How many different ways can we say the same thing? 

That we were in line first. That we were in line second. That we weren’t raising our voices. That we were right to scream. That a skirt is beautiful because it twirls. That the groove is in the heart. That the intersection of Blackness and queerness is beautiful, as Clifford Prince King captures in his photographs. That housing, clean water, education, health care, and self-determination are human rights, but billionaire is merely a word. That we wouldn’t need Batman if Bruce Wayne paid his damn taxes. That there is cause to all this—debts to be paid, histories to reckon with. That we will continue to relive this moment until the descendants of slaves and the indigenous people of this country are paid what they are owed. That we never wanted to come to this stolen land in the first place. That many of us, as Adrianne Bonilla writes in her aptly-titled short story Someone Is Responsible for All This, “came in pieces: part egg, part sperm, and [were] robbed of ever really knowing the vast, gloomy lands that were [our] birthright.”  

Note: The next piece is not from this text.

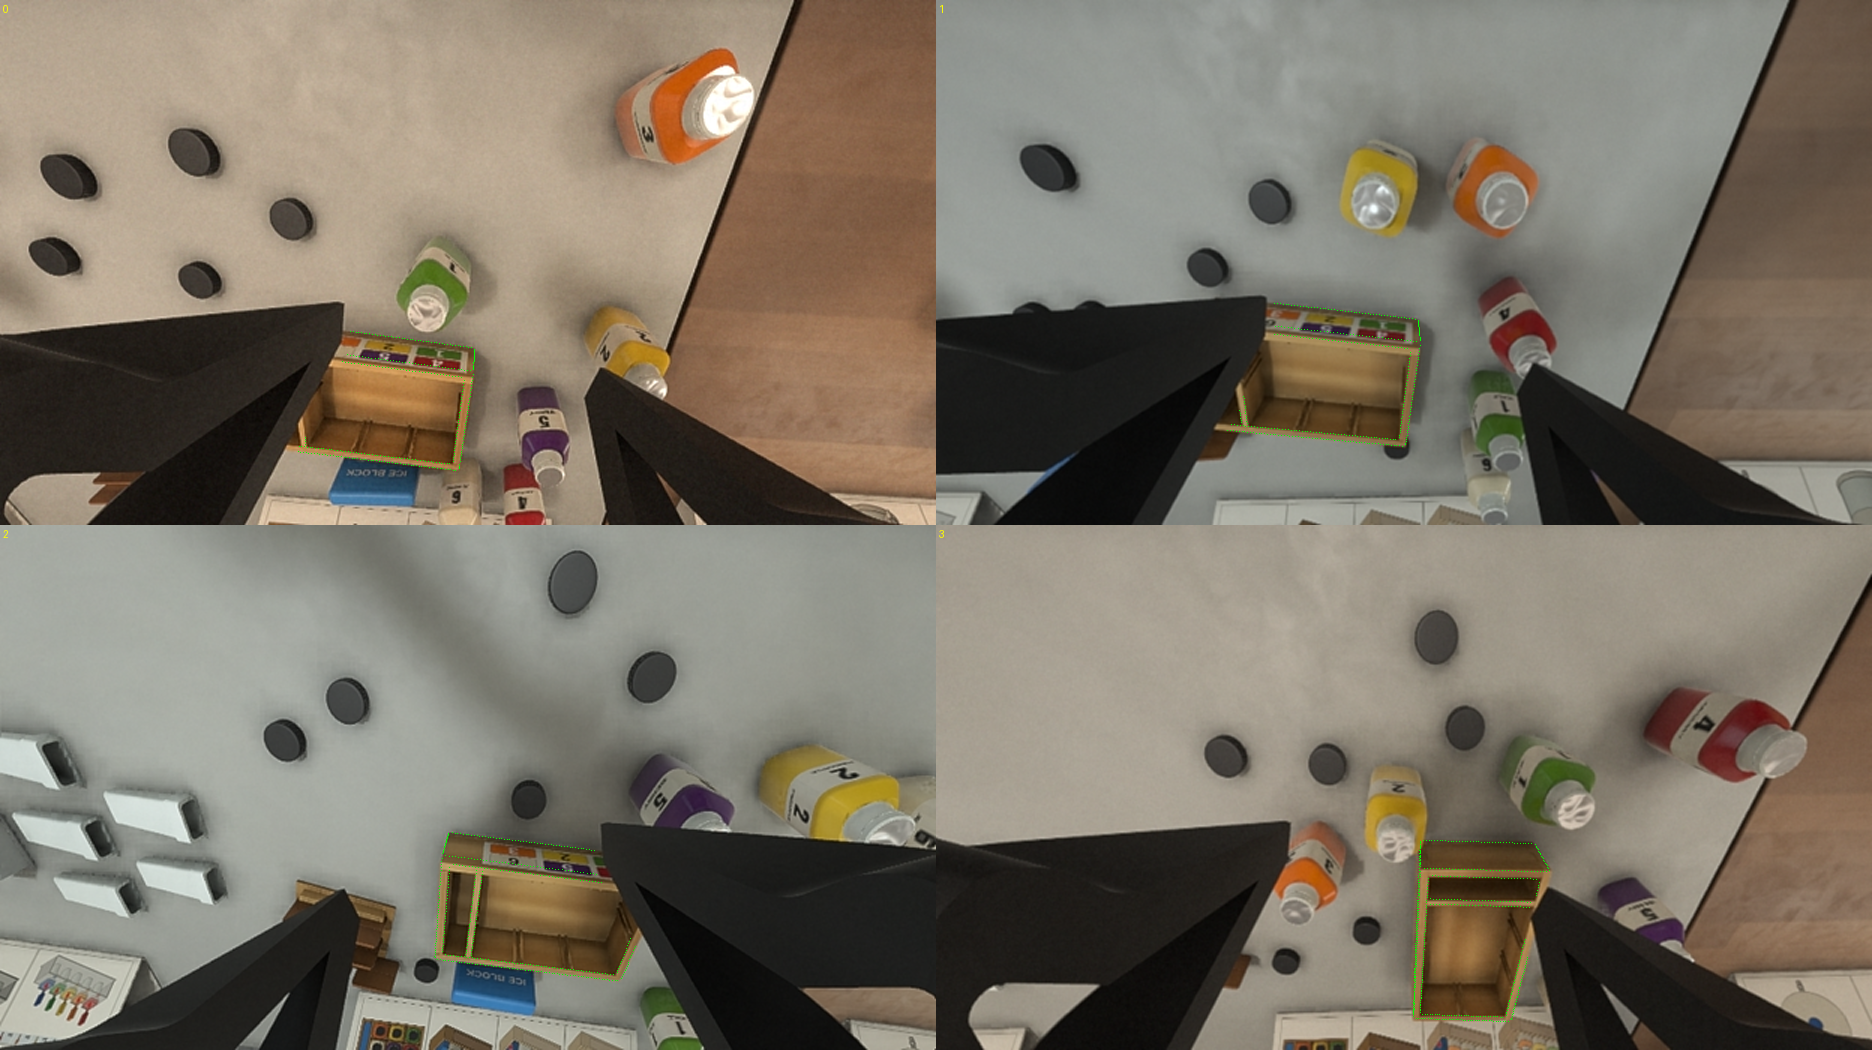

The bad news—the suffering of many—is, in a way, the good news: We are many. “The ocean,” as Suzanne Highland writes in her poem Survey, “is crowded with us.” And there is much we can accomplish if we all move at once. United, organized, and building power, as we’ve always done, but faster.

We must listen to each other. We are the conversation. We move this along. We are the wheels, the chassis, the biodiesel engine, and the windshield. Our art is the fuel, the map, and the destination.  

Rest in power, Breonna Taylor, George Floyd, Ahmaud Arbery, Tony McDade, Elijah McClain, David McAtee, Rayshard Brooks, Carlos Ingram Lopez, James García. We witnessed all of it.

Thank you for your fierceness, Lorena Borjas, Larry Kramer, Georgiana Glose, and Kimarlee Nguyen. 

Know Justice! Know Peace!
ACT UP! Fight back! Fight AIDS!
¡El pueblo unido jamás será vencido!
We’re here, we’re queer; we’re fabulous, don’t fuck with us!

Solidarity forever,
Alejandro Varela
Co-editor
July 2020


Visual Art: Clifford Prince King, Our Last Blunt Together (2019).